Spiritually inspired agnostic mad scientist
Veteran
Depends on the strain and what you define as pheno...
Could be a few, could be literally billions.
Landrace XY should be recognisable as member of that variety XY but usually shows a high diversity and no two plant are exactly the same.
In case of polyhybrids all depends on the generation and selection. If you cross two completely different but stable strains you get quite similar F1's but the F2's will be the said billions; if you cross the aforementioned F1 to another F1 made from other parents then you're close to infinity ;) . Do proper selection, sibling and back-crosses, eventually some inbreeding and selfing and after a few generations you narrow it down to one main phenotype (judged by the naked untrained eye). If you do the selection etc. differently, you maintain an enormous variability within your cross...
 

bigshrimp

Active member
Veteran
Landrace by definition would be a isolated variety. So relatively few depending on how inbred it is.

For polyhybrids - the F1 generation my be uniform - but the F2 will have many potential phenotypes.
 

Only Ornamental

Spiritually inspired agnostic mad scientist
Veteran
Landrace by definition would be a isolated variety. So relatively few depending on how inbred it is.
Wrong, a landrace does not need to be isolated and most certainly it is not inbred.
Landraces and heirloom varieties simply have a 'narrower' diversity than hybrids; say, a polyhybrid could have very narrow or very broad leaves whereas a Thai landrace will have everything between very thin and quite narrow leaves.

Notably, landraces grown outside the country of origin aren't landraces anymore but just selections thereof with less variability; obviously only those phenotypes growers seek were/are selected and here you may have a certain degree of inbreeding.
 

bigshrimp

Active member
Veteran
If its not isolated from other populations it has no chance to develop unique characteristics.

If they were not isolated and inbred there would be no unique landrace strains, just generic feral hemp.

Narrower diversity? Lol how do you make diversity narrow? inbreeding.
 

Only Ornamental

Spiritually inspired agnostic mad scientist
Veteran
Look up what the definition of a landrace is ;) .
With a bit of human help in selection you can get your landrace on one field and a valley or a few fields away another. In the Himalayas you have likely more than one cannabis landrace in every valley and even different ones in one village. Ask the guys from The Real Seed Company, they deal only with true and unaltered landraces.
And when landraces were 'born', people didn't know, use, nor care for inbreeding but kept hundreds and thousands of plants on a field and then it's called line breeding (at best). A landrace is derived by natural selection with or without a certain human influence. Usually, the human part is the smaller ;) .
And the feral hemp populations (the offspring of the Kentucky fibre hemp and other varieties from long ago) in the mid west ARE true landracers! Oh, and a drug type cannabis plant does never become hemp (nor vice versa).

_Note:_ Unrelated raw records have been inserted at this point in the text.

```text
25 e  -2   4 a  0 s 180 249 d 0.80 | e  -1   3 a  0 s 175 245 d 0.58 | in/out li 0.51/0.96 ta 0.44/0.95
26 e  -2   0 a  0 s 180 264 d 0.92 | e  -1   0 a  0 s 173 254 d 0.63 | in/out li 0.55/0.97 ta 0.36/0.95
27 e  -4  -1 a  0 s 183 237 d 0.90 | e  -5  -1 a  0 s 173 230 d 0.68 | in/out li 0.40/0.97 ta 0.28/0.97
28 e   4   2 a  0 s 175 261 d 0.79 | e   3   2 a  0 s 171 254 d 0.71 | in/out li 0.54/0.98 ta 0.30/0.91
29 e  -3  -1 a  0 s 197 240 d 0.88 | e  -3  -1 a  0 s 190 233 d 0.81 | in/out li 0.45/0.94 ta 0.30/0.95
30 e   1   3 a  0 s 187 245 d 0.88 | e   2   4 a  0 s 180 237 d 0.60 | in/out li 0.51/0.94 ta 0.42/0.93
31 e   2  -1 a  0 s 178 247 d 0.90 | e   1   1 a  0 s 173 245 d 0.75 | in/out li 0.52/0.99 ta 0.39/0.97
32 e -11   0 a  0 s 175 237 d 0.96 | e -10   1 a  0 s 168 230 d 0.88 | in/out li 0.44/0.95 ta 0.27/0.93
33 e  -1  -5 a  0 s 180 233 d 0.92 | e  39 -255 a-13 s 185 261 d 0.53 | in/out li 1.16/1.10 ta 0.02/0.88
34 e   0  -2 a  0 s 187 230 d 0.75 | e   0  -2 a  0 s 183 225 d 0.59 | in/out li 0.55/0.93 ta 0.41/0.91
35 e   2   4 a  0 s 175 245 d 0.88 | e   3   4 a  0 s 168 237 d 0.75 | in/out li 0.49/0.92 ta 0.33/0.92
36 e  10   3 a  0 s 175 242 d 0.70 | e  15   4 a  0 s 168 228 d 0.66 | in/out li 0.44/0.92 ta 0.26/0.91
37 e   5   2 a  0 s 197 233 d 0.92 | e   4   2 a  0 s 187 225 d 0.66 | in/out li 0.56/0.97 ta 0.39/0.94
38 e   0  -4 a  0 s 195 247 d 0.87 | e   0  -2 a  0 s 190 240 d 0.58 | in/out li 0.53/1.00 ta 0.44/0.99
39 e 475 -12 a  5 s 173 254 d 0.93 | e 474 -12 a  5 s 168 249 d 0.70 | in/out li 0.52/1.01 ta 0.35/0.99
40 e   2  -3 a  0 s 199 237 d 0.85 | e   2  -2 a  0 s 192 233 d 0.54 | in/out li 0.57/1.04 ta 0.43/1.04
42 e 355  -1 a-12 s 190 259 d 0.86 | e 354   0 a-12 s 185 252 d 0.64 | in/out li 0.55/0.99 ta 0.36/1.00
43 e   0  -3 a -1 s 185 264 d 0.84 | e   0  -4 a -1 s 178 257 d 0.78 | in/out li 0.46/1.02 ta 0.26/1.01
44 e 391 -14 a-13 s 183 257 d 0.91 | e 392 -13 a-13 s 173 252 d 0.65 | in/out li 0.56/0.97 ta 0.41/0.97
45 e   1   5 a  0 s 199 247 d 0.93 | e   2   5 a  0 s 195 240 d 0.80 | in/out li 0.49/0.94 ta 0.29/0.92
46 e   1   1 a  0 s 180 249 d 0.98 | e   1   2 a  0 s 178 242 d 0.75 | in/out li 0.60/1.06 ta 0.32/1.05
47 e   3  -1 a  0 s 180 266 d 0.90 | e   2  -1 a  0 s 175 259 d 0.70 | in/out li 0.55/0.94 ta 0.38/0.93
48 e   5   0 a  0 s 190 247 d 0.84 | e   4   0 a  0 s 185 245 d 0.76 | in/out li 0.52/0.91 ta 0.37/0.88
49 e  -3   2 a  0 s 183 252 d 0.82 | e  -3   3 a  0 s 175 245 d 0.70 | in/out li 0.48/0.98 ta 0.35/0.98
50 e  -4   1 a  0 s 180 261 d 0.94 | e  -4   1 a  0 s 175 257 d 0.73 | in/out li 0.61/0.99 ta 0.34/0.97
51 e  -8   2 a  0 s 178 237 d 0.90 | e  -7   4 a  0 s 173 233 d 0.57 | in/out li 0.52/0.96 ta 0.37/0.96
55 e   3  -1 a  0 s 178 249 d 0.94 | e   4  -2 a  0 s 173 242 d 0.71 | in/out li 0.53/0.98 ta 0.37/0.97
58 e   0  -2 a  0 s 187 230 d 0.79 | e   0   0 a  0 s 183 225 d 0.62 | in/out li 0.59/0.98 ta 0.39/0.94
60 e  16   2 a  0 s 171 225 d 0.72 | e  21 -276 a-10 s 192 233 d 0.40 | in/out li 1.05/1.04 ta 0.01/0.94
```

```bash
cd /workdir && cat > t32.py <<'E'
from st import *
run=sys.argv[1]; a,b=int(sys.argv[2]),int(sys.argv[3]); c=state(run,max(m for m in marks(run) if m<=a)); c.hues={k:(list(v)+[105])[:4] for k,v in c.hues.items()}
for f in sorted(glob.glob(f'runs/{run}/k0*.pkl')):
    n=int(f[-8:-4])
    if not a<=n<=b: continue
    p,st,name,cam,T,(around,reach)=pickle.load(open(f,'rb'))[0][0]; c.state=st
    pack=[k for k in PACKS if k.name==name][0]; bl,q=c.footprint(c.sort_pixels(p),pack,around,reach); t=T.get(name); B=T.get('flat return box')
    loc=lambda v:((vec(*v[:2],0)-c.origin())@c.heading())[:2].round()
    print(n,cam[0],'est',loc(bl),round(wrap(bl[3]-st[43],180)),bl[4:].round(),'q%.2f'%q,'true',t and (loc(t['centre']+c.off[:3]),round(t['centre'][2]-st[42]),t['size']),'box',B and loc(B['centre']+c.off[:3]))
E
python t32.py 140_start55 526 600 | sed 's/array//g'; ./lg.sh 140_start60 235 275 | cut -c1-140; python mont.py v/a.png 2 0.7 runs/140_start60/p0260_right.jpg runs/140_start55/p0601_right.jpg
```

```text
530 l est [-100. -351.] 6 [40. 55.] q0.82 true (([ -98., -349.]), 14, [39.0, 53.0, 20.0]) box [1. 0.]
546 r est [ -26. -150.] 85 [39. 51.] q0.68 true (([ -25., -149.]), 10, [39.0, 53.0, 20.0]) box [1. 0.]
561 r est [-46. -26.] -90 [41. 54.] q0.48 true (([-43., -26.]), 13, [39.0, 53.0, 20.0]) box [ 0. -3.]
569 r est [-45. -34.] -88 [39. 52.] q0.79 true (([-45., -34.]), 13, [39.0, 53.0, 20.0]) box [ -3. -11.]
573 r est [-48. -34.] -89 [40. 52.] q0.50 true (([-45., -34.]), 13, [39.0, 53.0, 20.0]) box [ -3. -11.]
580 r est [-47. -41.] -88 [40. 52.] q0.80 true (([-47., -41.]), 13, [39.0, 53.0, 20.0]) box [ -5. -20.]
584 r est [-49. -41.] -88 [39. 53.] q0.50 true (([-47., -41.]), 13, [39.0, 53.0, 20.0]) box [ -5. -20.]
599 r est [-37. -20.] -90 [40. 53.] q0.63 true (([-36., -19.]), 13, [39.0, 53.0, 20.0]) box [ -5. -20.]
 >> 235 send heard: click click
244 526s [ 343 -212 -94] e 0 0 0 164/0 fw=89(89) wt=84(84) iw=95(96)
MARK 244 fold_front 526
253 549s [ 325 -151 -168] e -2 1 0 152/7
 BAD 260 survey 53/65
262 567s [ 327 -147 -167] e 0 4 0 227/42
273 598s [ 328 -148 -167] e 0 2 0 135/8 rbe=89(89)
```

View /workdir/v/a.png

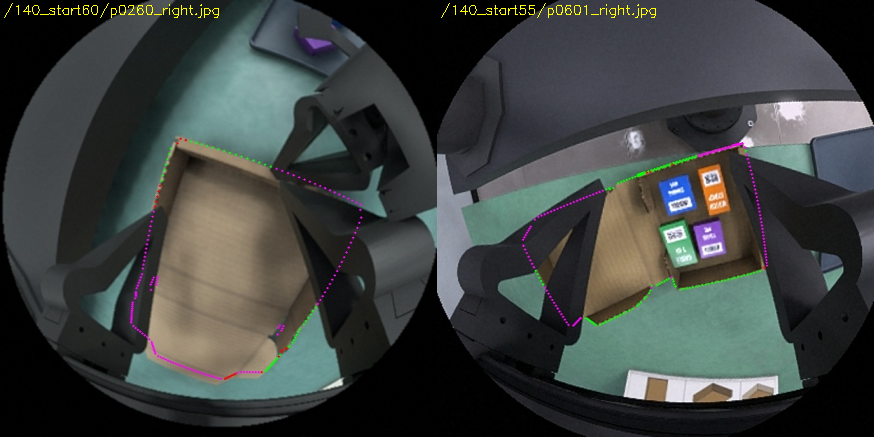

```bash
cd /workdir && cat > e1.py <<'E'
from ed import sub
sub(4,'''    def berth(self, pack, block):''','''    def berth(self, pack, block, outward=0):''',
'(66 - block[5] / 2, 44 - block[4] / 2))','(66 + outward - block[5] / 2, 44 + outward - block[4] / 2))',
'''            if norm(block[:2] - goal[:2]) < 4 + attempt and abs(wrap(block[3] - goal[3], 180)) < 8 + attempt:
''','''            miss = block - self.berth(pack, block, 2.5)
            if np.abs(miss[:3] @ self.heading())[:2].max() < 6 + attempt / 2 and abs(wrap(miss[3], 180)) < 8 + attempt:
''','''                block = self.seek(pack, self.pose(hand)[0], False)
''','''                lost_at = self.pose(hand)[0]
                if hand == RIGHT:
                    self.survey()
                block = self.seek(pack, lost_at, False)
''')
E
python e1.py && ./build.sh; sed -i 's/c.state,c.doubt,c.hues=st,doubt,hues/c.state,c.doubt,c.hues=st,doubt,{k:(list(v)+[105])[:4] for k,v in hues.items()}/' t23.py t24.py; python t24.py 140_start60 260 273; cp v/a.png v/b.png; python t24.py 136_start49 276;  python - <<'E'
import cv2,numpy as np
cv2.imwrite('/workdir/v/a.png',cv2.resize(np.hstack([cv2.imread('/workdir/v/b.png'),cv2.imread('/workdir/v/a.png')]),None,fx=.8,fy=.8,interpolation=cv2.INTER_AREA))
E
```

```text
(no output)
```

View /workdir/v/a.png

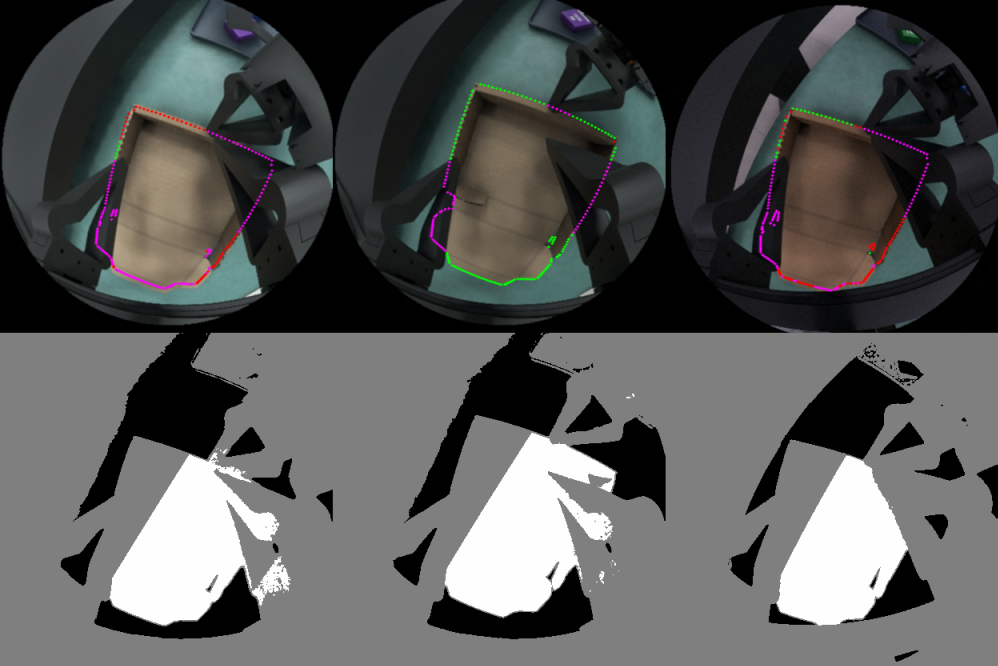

Narrower diversity: Take a bell shaped distribution of trait X, a narrow bell is a narrow diversity (may be the wrong English word) and a broad bell... hope you get that point. The narrow diversity may be caused by non-genetic traits or small similar mutations whereas the broad diversity may be caused by completely different genetic sequences... just as an example.
And now you take evolution, natural selection and some Stone Age agricultural techniques and voilà, your ugly and inedible wild cabbage becomes cauliflower, kohlrabi, broccoli, brussels sprouts etc. etc. etc. And there's no inbreeding far and wide ;) .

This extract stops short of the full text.